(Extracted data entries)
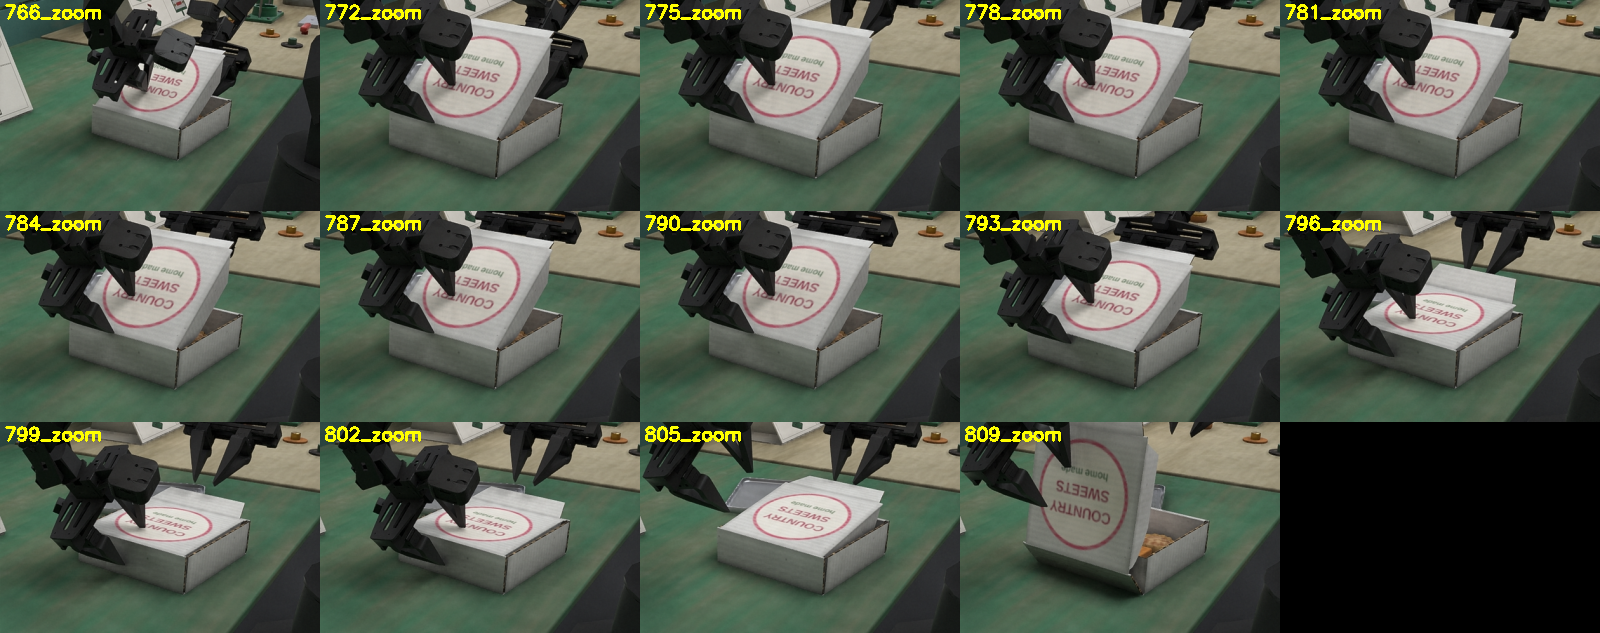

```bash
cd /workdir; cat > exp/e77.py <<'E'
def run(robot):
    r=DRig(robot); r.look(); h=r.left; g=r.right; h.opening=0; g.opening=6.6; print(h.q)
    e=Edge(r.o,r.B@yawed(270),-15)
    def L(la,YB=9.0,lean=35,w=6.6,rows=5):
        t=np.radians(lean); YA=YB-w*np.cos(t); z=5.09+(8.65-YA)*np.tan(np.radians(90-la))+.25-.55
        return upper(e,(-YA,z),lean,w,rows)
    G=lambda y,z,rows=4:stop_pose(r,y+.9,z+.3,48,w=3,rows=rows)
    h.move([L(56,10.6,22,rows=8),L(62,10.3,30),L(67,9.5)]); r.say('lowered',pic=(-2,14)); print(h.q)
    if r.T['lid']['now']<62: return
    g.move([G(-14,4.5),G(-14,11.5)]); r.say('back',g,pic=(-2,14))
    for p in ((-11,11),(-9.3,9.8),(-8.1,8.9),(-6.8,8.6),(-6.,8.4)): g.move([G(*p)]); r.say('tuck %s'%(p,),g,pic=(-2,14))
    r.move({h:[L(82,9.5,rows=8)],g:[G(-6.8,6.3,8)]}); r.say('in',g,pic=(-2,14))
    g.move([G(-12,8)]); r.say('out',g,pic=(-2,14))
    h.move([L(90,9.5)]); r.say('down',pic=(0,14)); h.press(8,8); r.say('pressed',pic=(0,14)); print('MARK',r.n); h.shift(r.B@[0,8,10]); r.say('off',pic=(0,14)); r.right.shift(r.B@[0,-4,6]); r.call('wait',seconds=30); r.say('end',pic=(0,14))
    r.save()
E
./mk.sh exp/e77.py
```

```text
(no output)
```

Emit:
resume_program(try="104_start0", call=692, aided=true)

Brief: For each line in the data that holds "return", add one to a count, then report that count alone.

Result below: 2